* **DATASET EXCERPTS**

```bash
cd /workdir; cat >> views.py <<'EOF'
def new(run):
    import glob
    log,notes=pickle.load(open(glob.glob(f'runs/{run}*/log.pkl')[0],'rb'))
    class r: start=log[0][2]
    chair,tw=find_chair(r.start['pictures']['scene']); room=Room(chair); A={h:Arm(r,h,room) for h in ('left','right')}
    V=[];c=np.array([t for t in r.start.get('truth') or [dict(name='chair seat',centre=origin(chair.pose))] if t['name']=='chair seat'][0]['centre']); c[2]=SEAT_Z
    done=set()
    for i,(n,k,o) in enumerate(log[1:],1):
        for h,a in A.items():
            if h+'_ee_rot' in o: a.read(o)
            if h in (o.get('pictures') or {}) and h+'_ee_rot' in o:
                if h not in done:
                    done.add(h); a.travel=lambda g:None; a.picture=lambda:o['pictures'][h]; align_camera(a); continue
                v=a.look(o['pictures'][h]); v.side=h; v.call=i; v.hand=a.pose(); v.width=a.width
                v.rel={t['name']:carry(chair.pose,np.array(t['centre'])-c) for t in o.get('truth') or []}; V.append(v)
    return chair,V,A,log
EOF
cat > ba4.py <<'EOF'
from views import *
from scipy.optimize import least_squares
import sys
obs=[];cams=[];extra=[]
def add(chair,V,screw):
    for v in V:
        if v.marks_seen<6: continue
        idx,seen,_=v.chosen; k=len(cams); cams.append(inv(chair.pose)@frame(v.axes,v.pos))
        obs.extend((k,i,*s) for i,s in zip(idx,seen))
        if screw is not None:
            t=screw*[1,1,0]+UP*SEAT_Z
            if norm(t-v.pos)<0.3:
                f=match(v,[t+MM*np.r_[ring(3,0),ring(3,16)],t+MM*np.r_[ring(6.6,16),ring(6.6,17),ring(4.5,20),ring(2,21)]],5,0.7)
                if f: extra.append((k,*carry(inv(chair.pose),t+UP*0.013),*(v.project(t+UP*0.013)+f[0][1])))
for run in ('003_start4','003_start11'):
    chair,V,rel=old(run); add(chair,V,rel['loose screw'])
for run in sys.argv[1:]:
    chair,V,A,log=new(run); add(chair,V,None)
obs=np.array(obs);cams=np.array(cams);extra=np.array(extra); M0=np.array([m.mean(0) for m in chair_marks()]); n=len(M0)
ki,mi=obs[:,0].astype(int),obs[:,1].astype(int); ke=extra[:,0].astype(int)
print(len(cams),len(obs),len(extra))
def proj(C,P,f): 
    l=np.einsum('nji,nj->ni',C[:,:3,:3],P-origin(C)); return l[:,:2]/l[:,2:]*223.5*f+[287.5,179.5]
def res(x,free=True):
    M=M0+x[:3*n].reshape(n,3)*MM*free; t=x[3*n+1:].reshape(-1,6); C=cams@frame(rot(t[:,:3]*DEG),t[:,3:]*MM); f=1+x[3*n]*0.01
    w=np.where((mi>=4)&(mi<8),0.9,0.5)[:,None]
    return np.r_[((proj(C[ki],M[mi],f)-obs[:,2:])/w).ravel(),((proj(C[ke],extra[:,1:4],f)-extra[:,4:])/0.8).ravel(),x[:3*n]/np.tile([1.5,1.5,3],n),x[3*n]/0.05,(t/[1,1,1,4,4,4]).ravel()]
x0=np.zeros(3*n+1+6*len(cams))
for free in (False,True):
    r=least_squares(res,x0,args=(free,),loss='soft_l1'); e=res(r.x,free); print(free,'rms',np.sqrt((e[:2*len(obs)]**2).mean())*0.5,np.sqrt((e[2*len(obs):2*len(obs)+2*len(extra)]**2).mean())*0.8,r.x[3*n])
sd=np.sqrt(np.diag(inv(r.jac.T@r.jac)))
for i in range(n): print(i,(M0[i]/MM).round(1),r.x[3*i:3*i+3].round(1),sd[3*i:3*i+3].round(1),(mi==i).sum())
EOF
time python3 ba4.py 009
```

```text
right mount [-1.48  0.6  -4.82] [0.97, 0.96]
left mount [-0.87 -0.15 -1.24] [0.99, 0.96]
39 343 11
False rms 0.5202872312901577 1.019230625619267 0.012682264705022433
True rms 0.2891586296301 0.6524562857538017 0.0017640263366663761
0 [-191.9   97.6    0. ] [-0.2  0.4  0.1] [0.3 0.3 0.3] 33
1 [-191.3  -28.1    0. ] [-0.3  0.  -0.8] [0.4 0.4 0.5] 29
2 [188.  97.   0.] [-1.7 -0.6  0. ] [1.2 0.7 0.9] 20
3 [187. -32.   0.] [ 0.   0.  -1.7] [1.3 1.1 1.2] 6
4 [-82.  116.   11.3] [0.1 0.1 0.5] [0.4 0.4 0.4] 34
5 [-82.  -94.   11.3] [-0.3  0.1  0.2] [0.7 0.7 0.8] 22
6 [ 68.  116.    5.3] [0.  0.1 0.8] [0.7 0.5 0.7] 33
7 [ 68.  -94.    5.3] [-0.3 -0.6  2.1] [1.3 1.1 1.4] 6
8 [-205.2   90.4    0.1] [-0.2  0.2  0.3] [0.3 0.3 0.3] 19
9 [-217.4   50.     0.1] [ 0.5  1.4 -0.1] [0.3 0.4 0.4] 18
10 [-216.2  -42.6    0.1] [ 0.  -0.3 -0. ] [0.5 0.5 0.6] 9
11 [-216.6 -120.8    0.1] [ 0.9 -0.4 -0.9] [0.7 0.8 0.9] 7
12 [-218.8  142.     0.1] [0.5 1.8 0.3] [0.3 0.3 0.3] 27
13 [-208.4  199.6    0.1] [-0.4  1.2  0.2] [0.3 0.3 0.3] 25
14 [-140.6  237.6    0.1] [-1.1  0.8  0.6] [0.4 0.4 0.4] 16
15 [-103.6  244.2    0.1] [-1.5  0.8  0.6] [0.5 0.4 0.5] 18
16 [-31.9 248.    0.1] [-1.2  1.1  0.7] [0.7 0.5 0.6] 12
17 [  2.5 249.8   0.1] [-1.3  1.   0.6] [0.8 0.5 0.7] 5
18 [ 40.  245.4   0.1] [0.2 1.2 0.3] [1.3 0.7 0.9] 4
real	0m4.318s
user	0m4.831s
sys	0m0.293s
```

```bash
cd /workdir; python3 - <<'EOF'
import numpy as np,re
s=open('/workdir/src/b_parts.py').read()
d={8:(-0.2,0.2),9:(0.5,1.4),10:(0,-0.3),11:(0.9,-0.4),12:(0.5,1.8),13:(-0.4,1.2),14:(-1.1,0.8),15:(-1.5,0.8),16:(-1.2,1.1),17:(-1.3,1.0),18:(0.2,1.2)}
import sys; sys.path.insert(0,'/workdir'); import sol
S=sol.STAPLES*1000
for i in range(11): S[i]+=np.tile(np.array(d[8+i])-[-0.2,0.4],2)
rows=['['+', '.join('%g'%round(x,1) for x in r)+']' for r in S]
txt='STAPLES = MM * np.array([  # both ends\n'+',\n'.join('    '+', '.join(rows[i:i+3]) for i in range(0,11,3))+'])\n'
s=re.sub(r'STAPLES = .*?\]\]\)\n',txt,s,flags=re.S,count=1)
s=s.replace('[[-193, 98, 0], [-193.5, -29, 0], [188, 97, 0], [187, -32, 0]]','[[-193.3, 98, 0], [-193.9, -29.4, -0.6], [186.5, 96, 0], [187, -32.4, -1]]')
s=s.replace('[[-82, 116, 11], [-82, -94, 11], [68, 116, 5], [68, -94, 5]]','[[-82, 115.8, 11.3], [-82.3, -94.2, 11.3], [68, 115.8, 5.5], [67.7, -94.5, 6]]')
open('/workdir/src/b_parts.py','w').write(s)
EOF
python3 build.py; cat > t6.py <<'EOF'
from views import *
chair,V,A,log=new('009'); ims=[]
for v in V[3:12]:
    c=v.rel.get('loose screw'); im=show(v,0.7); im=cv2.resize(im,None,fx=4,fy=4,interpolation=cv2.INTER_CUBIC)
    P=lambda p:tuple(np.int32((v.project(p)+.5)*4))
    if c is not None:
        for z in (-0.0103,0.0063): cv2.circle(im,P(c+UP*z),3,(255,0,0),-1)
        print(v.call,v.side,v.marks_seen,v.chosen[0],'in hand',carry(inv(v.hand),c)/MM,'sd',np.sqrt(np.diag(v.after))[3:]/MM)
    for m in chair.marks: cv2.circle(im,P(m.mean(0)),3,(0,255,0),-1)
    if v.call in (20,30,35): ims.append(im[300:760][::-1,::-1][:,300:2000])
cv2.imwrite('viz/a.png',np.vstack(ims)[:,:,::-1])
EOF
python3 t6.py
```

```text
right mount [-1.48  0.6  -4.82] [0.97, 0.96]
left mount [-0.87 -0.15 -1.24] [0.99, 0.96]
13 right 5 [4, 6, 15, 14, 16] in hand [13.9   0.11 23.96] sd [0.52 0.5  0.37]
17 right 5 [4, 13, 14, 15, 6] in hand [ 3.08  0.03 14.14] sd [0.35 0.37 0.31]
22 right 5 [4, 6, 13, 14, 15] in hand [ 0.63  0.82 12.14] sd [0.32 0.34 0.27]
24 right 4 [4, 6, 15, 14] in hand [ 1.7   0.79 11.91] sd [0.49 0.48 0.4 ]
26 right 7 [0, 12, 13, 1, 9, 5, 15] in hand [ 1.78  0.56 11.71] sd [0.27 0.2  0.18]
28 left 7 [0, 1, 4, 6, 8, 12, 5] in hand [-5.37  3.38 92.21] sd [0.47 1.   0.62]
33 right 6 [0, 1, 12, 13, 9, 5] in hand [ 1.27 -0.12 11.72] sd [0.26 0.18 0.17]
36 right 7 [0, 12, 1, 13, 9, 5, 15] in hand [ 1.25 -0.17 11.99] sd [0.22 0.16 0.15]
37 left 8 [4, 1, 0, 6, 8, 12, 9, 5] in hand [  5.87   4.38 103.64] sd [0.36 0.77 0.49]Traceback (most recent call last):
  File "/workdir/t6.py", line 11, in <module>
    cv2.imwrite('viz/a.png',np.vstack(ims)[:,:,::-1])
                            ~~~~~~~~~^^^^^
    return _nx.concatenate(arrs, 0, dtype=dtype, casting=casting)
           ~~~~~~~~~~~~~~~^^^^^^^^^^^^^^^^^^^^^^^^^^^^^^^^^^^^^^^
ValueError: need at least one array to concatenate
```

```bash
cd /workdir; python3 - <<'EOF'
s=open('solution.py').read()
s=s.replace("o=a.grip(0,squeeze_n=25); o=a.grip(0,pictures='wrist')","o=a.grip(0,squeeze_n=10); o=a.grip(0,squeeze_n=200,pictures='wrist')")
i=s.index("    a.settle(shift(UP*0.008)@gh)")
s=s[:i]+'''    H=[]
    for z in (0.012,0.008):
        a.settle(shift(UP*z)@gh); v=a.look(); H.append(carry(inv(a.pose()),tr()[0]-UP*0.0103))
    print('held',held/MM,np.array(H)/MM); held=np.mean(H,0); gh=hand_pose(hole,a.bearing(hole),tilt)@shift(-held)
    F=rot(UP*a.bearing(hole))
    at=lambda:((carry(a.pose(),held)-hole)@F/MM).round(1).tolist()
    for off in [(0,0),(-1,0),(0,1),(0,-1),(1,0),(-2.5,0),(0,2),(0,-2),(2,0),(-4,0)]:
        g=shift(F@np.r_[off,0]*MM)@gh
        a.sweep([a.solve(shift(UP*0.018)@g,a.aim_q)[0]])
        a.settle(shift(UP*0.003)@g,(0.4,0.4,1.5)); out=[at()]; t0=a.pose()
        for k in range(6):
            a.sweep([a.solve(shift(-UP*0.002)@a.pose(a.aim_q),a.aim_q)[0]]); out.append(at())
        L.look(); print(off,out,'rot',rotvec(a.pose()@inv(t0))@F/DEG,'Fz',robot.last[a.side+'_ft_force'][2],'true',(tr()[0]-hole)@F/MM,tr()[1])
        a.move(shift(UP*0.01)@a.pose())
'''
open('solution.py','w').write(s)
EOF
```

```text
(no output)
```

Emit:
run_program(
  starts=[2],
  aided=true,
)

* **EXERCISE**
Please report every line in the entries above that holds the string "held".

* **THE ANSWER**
    print('held',held/MM,np.array(H)/MM); held=np.mean(H,0); gh=hand_pose(hole,a.bearing(hole),tilt)@shift(-held)
    at=lambda:((carry(a.pose(),held)-hole)@F/MM).round(1).tolist()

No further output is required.